Thursday, October 8, 2009

Random Vent!


For those of you that are not my "friend" on Facebook I thought I would let you in on one of my less censored status updates.

"I am really so sick of life! Wish I could sugar coat it but sometimes it just sucks! My kid can't stand his teacher, I have no way to buy a new van for Makenzie's chair, let alone have it modified, middle school is overwhelming, preschool is frustrating, house work is unmanageable, homework is impossible, the list goes on! Will it ever end! I want to go back to CA and climb back in my bubble where everyone understands."

Since I have been back from CA I have been in a funk. I am not sure how to describe it. I thought it was just because we were all sick but now that everyone is feeling better and it has not gone away I am not sure what is up.

It was so wonderful to be with some many people that understood my life and what it felt like to be me! Even though we all live completely different lives we all could sympathize with each other about so many things from the point of our children's injuries, illness, or diagnosis to the here and now!

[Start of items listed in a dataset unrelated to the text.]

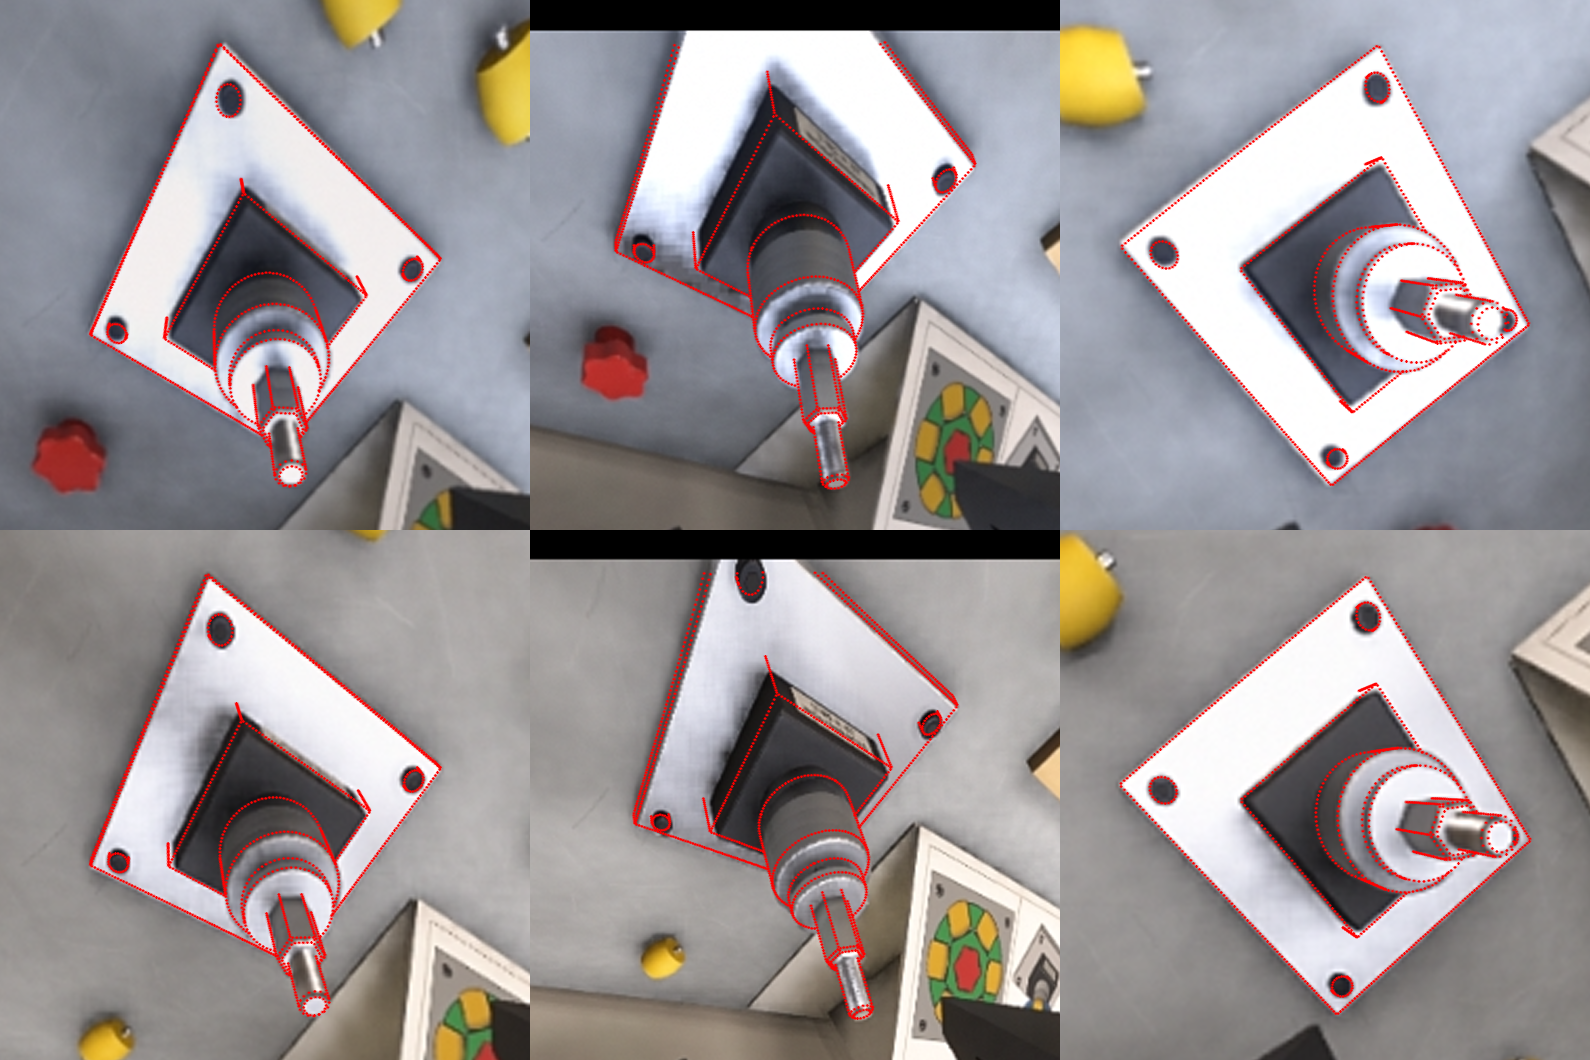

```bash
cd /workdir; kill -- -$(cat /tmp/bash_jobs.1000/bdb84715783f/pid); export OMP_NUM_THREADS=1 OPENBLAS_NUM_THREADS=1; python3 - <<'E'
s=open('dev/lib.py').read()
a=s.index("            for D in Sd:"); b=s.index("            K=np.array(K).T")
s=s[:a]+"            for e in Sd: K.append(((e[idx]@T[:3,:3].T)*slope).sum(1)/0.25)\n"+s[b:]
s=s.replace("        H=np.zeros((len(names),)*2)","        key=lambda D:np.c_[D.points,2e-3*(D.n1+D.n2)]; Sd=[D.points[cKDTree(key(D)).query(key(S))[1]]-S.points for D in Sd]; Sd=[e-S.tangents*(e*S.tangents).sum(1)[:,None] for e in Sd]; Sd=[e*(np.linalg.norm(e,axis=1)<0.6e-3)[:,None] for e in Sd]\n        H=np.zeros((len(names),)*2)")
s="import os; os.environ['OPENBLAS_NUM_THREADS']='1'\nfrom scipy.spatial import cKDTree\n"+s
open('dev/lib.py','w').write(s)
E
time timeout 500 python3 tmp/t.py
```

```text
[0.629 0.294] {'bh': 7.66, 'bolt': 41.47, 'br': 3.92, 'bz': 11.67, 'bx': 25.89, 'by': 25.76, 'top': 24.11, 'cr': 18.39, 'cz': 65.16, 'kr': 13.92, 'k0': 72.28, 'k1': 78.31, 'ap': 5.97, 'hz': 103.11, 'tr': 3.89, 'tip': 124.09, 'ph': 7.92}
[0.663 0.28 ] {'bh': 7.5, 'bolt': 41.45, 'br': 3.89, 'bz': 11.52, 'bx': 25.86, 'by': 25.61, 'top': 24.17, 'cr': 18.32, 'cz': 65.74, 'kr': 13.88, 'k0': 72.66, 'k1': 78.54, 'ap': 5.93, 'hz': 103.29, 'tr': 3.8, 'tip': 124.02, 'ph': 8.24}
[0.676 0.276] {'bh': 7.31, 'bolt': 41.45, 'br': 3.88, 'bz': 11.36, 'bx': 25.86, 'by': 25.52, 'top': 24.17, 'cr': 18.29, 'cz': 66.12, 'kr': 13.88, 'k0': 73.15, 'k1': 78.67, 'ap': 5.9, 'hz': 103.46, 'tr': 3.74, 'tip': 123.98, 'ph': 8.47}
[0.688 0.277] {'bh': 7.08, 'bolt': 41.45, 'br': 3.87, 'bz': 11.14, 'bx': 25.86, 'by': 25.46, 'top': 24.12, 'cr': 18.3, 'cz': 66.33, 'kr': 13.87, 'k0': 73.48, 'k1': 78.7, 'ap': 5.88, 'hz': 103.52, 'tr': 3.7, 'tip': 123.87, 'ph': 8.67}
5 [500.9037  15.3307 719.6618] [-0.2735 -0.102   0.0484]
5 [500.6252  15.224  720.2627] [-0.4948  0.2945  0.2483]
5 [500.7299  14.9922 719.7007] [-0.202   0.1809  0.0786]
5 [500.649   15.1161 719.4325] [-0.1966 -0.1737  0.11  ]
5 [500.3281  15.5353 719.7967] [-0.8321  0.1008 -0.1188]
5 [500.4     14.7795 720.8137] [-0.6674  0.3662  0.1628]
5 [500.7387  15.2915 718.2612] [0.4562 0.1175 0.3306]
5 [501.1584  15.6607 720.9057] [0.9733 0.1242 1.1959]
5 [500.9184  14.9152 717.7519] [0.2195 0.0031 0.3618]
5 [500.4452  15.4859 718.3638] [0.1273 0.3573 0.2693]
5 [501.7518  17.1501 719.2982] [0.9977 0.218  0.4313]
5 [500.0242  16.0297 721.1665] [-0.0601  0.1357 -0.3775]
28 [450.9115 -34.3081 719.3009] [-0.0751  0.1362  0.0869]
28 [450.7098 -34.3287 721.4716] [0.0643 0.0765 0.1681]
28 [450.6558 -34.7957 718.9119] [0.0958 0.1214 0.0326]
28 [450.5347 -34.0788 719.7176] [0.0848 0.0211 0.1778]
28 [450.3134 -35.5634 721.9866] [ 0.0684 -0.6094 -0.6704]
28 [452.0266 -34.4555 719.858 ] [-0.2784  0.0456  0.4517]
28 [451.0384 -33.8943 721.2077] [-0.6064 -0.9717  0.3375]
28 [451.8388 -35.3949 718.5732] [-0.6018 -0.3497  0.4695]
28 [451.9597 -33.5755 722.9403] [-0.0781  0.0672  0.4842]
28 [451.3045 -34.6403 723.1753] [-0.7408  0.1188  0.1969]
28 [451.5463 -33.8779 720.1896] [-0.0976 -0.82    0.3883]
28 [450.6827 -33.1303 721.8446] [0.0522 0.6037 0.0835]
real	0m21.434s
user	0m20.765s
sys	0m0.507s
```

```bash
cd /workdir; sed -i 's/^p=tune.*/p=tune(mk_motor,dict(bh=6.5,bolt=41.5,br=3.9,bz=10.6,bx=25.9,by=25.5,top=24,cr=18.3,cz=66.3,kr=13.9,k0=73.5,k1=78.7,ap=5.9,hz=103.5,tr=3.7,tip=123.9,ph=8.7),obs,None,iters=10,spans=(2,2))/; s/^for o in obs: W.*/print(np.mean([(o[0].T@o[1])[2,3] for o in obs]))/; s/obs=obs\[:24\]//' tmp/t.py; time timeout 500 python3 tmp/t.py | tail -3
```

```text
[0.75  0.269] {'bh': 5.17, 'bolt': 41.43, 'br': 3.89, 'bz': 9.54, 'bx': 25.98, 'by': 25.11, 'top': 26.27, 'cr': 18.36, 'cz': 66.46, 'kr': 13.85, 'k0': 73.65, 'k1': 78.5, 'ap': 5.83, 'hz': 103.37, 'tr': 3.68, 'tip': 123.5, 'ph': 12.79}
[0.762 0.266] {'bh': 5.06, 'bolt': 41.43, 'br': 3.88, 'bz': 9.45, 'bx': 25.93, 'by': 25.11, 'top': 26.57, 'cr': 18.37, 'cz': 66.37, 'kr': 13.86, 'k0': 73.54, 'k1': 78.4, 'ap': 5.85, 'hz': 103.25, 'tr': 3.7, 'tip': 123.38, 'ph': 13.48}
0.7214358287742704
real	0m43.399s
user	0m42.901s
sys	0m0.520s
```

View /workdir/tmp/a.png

It didn't matter how or when our kids became "disabled" they all are beautiful in our eyes and broken in the eyes of this world!

It was so uncomplicated. So easy. No explaining yourself, no question marks when using medical terms, a lot of uncertainty but also a ton of peace hope and laughter!

I know that is not real life! I get that! It is still hard!

When I got home my whole life was thrust upon me. Parts of it in more pieces then when I left. Some of it the same, and many deadlines and decisions I have been hiding from or didn't have time to deal with are just around the corner!

The great thing about Facebook is that after venting those few words I felt like a weight had been lifted. I felt so much lighter and then uplifted by so many words of encouragement! I needed that today! Thank You too those who took the time to send a quick word of encouragement!

I just want things to be easy for one day! I know I am blessed! I rarely loose sight of this but sometime blessed is hard! I want someone to come and clean my house so I can enjoy my boys in the evening, I want their teachers to offer some grace and understanding when our life is crazy and stuff doesn't get signed or homework isn't turned in. I wish when I asked for help at the school someone would follow through. I wish I had a car that I knew would get me around with a wheel chair so I could stop worrying about the what ifs as Makenzie gets older and heavier.... but wait..... then there is the thought that if I get a modified van am I telling God that I don't trust that he will heal Makenzie and that she WILL walk. That I could just drop my princess off at preschool without and IEP and in depth training on exactly what Makenzie needs to thrive in the classroom.

I LOVE MY LIFE! I am just sick of life in general right now. I have way to much on my plate and this one woman show is tired! Some big stuff should be wrapped up in a couple of days I am hoping I will feel more in control and life will be more managable! I can't wait to see my boys off to school in the morning and wake up to my daughters beautiful smile! I love these kids and I live every day for them!!! EVERYDAY! That is what I will keep doing! It would just be nice if I could live a few moments for me every once in awhile! I will get my turn one day!!! Thanks again for the thoughts and prayers! They mean a ton!!!

Pray!

4 comments:

Janis said...

Sending you hugs!!!!!!

Kelly said...

Hey Pam... Yep, that about sums it up. Some days are just about the hurdles and without those how would we appreciate the peace that comes when we just sit and our little miracles sit up with a smile that lights up the entire room... Mackenzie will have all of her needs met because YOU are her advocate and God has your back. Sometimes it is best to just put all of the upcoming tasks on a list and get focused on the moment. What is working RIGHT NOW, that is where God is, and His grace and mercy are abundant in your life. Put it on paper and take the weekend off. xo kelly

mary clendinning said...

Pam, I cannot imagine doing all that you do. Your love for your children shines so bright through everything you say. I'm sorry things are so hard right now. But your faith in God is what will carry you through. You are in our daily prayers.

Bill and Mary Clendinning

Caradie and Corbin said...

Hi Pam, I don't know if you read Corb's blog, but life has been a bit stressful for me lately too. So I totally understand. If you ever need to talk let me know.